Mickey Mouse became the company’s international symbol. When President Richard Nixon handed the widow a gold Commemorative Medal honoring her husband at a White House ceremony in 1969, it was etched with a profile of Walt Disney on one side and Mickey Mouse on the reverse.

“Mrs. Disney was a full-time partner to Walt, and we are all grateful for her contributions in the creation of Mickey Mouse and the Disney Co. and for the example she set for family life and community service,” company Chairman Michael D. Eisner said Wednesday. “Lillian and Walt Disney and Edna and Roy Disney were pioneers in turning a creative vision through hard work and sacrifice into an American institution. For that, the world is grateful.”

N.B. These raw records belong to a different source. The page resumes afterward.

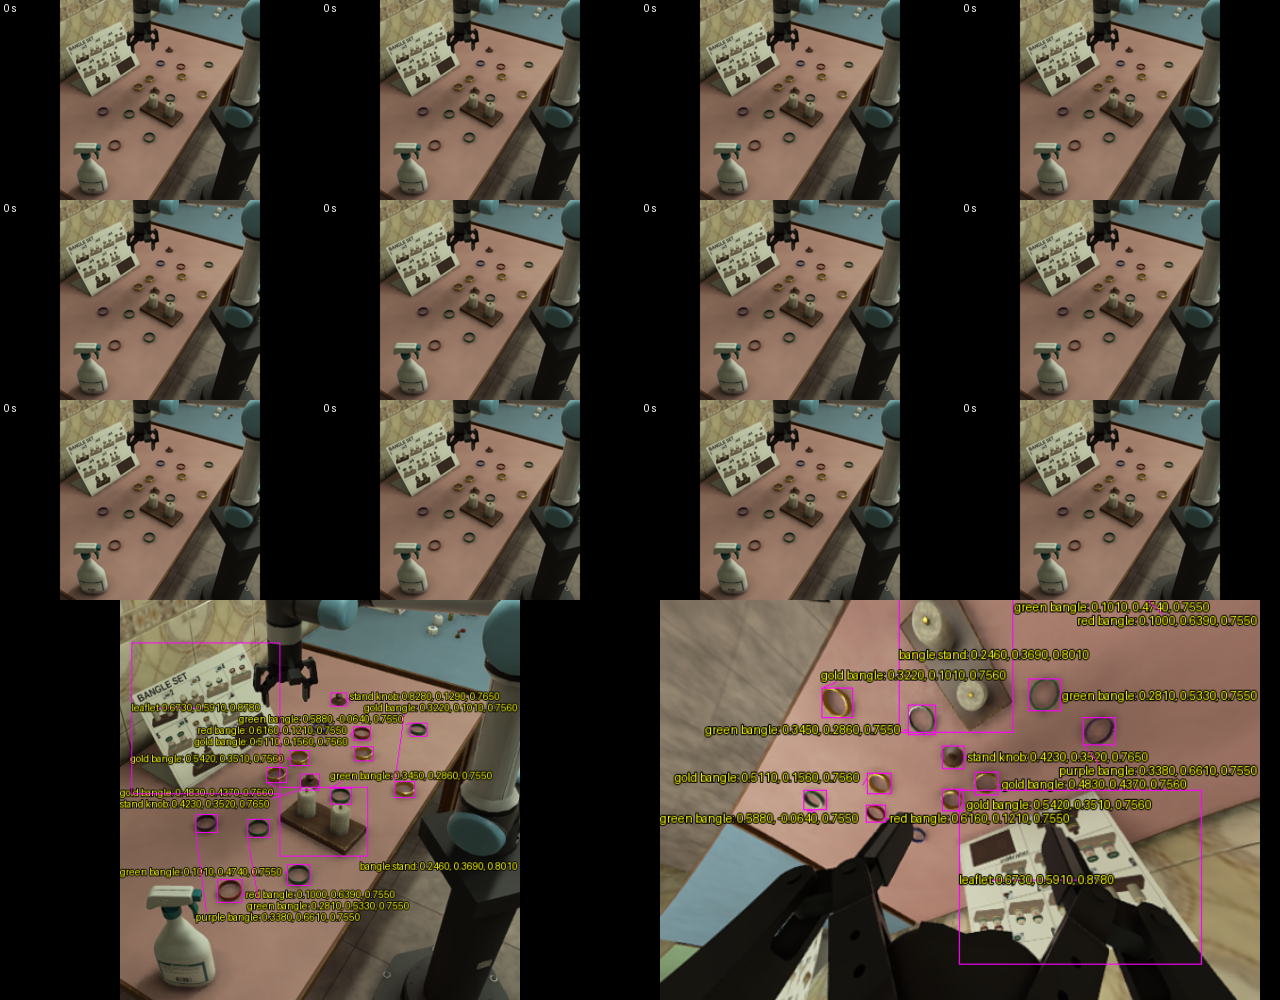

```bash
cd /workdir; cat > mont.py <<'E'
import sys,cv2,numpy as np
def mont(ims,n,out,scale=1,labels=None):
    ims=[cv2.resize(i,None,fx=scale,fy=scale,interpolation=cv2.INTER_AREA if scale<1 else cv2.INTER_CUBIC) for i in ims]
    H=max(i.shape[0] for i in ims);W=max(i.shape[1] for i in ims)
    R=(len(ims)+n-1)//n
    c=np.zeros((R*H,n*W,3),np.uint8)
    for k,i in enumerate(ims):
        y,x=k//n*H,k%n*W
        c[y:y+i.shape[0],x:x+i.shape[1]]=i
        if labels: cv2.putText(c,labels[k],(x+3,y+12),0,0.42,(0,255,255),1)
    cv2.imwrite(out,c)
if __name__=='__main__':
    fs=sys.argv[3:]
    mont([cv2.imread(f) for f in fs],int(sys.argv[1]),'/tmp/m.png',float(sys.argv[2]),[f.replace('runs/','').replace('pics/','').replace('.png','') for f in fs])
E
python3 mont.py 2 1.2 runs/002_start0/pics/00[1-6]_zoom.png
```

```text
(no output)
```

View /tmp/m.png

Always supportive of the arts, Lillian Disney on May 13, 1987, announced the memorial she envisioned for her husband--a world-class concert hall for the city where he had flourished. She handed the Music Center of Los Angeles County $50 million and asked that Walt Disney Concert Hall be built across 1st Street from the Dorothy Chandler Pavilion.

“I have always had a deep love and admiration for my husband, and I wanted to find a way to honor him, as well as give something to Los Angeles which would have lasting qualities,” she said in announcing the gift. “Walt was active in the formation of the Music Center, and Los Angeles was always the heart and soul of his many businesses and philanthropic endeavors. The thought that a concert hall would be built that would entertain the public with the finest musical offerings would be enormously gratifying to him.”

Lillian Disney’s requirements were simple--a hall for the masses, not the elite, and, because of her love of music and flowers, perfect acoustics and a garden.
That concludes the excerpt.